Madrugada: 3/1/09: The name Cosmic Horror has now been redirected to Eldritch Abomination, and the trope that was Cosmic Horror is now Cosmic Horror Story. I've started cleaning up links, verifying that they go to the correct page. So far I've done all of the tropes beginning with "Y"; all the "W"s; all of the punctuated titles; and the regular titles starting from the top as far as Alternate History.

Madrugada 3/09/09: I've gotten as far as Animorphs (characters).


OtherJoey: Does Palmer Eldritch count? The one with [[{Philip K. Dick}} the Three Stigmata}}. I'm pretty sure that Our Friends From Frolix 8 do as well.


Narvi: Where is that picture from?


Gaunt88: Any objections to me moving the large quote from the Marathon example to the quotes page?
Storm: Can anyone tell me where the picture's from?

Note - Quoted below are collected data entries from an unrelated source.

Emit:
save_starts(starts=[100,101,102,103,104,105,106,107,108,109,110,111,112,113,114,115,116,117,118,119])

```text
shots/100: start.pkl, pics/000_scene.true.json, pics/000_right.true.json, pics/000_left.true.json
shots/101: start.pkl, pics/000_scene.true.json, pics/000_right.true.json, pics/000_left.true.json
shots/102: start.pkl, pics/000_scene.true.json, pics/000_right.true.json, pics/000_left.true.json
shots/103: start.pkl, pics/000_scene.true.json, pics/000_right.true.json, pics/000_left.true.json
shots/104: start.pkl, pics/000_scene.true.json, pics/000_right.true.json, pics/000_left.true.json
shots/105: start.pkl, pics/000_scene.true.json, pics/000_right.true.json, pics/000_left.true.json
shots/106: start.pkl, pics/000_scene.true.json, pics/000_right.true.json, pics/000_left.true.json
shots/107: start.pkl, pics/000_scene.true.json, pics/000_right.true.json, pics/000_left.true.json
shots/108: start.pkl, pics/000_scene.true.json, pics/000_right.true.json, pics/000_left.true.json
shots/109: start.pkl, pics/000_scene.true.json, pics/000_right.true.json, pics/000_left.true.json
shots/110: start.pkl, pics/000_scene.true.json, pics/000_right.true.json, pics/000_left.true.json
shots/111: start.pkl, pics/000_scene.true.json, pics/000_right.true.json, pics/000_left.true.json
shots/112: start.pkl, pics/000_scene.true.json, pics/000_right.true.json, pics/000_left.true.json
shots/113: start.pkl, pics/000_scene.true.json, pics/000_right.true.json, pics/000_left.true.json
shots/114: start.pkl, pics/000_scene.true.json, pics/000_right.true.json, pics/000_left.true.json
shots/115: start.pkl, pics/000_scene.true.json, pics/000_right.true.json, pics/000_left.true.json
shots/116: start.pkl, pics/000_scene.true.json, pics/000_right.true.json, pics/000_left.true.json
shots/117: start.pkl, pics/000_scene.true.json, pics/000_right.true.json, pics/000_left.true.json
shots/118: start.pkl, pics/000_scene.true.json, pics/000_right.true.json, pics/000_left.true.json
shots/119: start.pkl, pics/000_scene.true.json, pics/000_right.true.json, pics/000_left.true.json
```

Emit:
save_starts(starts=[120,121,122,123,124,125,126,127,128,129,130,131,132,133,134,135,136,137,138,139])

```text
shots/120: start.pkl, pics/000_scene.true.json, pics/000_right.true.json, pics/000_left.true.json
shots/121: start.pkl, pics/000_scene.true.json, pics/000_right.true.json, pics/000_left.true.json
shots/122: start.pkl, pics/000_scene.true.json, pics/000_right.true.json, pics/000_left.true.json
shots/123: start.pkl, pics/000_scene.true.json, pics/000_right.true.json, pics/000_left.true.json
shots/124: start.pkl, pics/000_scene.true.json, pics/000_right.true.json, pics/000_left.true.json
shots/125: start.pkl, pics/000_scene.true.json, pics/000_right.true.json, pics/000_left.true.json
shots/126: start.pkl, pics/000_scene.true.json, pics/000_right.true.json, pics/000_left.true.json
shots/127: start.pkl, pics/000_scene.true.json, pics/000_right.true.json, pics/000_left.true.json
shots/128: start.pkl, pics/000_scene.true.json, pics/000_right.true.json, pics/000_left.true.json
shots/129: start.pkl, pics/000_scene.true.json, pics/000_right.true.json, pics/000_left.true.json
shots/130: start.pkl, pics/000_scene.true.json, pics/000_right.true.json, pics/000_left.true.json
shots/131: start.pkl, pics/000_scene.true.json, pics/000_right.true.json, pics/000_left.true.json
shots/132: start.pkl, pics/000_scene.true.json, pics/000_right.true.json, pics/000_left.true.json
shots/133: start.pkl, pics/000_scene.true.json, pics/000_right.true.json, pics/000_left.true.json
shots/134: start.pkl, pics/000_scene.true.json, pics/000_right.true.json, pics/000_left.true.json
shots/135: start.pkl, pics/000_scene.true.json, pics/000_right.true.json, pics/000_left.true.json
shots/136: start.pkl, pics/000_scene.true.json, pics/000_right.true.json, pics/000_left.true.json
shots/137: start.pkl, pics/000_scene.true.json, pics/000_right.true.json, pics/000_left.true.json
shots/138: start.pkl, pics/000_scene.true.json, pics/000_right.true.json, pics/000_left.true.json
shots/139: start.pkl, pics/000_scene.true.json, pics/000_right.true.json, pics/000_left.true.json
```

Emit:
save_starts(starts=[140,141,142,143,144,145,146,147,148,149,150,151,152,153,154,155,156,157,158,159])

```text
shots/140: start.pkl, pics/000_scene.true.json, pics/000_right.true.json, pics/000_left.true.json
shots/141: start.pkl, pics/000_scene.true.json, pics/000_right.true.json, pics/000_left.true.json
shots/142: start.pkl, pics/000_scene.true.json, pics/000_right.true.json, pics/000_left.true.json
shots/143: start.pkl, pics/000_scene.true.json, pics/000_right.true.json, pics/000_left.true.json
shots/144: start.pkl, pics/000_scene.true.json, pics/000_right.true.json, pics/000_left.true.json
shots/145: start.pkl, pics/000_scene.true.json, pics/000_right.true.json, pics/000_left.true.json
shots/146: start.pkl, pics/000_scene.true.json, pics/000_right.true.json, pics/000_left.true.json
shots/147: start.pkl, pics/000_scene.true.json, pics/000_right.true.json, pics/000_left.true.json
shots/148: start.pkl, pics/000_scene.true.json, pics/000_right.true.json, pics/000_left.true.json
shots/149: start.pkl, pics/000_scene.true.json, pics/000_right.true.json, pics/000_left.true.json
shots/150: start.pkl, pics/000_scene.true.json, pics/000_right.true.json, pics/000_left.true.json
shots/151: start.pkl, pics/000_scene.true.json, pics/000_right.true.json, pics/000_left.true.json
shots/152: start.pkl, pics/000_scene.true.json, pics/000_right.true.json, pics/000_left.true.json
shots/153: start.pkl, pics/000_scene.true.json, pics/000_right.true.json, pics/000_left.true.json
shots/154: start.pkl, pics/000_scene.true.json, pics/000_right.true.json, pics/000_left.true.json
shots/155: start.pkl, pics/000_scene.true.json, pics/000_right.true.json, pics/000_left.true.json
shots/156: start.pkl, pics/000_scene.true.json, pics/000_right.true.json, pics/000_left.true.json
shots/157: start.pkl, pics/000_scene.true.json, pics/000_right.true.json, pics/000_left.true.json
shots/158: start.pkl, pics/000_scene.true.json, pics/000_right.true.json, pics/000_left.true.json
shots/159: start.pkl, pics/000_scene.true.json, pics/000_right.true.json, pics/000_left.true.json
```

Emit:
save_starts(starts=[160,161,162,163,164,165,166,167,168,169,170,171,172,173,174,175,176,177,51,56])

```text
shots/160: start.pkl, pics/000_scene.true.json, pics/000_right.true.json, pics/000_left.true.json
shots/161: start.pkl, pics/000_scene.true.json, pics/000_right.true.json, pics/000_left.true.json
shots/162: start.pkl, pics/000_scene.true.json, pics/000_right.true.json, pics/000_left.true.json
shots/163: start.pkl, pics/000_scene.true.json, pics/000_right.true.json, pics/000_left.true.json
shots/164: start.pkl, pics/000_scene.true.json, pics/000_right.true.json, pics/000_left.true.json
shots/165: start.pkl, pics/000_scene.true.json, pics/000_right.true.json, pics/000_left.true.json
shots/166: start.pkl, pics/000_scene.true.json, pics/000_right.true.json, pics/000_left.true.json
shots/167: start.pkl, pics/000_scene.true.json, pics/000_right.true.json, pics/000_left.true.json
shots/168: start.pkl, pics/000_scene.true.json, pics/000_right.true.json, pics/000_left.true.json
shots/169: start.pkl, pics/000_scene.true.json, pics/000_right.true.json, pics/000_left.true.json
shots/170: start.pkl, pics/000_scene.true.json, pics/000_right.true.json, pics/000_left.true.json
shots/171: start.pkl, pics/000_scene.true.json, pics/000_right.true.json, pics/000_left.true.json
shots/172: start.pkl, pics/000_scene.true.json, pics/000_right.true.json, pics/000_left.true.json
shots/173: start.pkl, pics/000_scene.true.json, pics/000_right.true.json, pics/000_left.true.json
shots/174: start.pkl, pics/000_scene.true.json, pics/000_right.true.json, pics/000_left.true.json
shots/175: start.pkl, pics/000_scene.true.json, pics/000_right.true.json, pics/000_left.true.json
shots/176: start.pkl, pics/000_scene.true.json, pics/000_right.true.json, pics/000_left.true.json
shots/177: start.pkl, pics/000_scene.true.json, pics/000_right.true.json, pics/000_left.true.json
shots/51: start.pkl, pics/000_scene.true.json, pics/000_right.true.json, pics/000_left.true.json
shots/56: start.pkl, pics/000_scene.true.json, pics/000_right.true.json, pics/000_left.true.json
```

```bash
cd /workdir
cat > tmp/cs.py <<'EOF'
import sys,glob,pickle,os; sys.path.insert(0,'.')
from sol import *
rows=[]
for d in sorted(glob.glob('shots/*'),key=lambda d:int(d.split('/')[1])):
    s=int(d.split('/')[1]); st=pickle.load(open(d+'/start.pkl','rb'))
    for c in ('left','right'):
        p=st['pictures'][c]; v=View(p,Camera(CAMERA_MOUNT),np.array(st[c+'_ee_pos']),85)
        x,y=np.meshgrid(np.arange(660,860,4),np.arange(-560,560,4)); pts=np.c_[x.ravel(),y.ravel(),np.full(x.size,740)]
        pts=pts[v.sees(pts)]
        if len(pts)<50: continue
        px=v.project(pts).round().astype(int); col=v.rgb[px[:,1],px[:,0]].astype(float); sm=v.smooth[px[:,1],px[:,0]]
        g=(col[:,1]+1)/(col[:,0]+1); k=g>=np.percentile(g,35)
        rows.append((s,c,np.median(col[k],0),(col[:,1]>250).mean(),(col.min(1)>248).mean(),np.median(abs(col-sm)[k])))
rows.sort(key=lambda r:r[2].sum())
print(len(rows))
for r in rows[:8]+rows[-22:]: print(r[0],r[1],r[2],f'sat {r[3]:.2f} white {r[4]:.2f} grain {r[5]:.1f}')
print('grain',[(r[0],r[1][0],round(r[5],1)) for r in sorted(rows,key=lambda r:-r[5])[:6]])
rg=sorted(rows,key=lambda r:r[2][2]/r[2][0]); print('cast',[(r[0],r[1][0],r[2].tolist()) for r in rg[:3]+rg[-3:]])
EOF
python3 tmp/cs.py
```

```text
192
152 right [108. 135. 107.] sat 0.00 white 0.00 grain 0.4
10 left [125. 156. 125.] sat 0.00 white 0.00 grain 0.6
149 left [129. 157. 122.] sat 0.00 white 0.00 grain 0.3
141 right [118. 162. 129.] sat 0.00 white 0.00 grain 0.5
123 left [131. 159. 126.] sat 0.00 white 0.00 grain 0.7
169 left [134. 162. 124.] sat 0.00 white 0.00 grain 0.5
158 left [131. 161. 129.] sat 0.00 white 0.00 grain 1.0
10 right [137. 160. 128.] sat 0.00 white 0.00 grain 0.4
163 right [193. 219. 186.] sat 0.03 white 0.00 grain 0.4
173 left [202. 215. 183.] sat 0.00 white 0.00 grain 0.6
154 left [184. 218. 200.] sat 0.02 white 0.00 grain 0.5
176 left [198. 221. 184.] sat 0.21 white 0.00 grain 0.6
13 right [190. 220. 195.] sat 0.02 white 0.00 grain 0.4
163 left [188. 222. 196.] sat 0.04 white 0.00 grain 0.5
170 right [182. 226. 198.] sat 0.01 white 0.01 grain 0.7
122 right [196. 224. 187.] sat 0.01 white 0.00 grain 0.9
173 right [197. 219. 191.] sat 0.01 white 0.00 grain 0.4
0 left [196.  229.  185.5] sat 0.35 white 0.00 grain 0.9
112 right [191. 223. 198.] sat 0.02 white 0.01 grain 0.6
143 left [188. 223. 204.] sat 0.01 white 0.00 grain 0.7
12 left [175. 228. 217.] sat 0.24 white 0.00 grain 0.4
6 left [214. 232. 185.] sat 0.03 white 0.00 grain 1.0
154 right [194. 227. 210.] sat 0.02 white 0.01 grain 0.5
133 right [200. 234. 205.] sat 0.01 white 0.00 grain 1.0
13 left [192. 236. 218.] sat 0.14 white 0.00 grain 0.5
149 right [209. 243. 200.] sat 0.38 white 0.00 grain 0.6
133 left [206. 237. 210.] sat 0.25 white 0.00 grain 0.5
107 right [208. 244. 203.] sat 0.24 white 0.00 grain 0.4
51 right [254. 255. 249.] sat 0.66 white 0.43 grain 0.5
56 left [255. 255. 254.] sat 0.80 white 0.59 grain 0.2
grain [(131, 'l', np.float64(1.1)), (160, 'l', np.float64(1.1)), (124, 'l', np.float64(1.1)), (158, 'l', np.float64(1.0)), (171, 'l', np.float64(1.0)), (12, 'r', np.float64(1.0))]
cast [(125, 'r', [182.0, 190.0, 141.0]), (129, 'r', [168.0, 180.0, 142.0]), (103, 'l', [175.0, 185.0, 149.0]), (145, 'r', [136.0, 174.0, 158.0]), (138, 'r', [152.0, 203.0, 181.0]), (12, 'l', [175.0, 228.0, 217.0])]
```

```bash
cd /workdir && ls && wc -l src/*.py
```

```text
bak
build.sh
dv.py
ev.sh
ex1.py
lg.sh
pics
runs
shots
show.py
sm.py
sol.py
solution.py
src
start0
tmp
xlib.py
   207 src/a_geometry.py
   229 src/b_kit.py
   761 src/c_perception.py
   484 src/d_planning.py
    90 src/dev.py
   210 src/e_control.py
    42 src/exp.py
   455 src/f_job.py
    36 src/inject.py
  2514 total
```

Mimir: That's Shub-Niggurath, The Black Goat of the Woods with a Thousand Young.

Kuruni: I had remove Castlevania Legion. Aside from being Nightmare Fuel, the Legion in Castlevania lacking any character so we go for its origin in The Bible. Being composed of large group of demons is almost made it Eldritch Abomination, but since it beg mercy from Jesus...it was automatically disqualified.


Kuruni: Wow, where is that angel image come from?
Spacegrass: That new image is pretty awesome, but I like how it says "angels weren’t always described as humans with wings and halos" under a picture of a human with six wings and a very large halo.
Sobekcroc: If the whole universe is an Eldritch Abomination, shouldn't the Total Perspective Vortex from Hitchhiker's Guide be one too? It's not a monster in the traditional sense, but is pretty much designed like one otherwise.
Would someone bring up the Uncanny Valley chart and extend it to the left. I'd like to see what happens if nonhuman characteristics are added.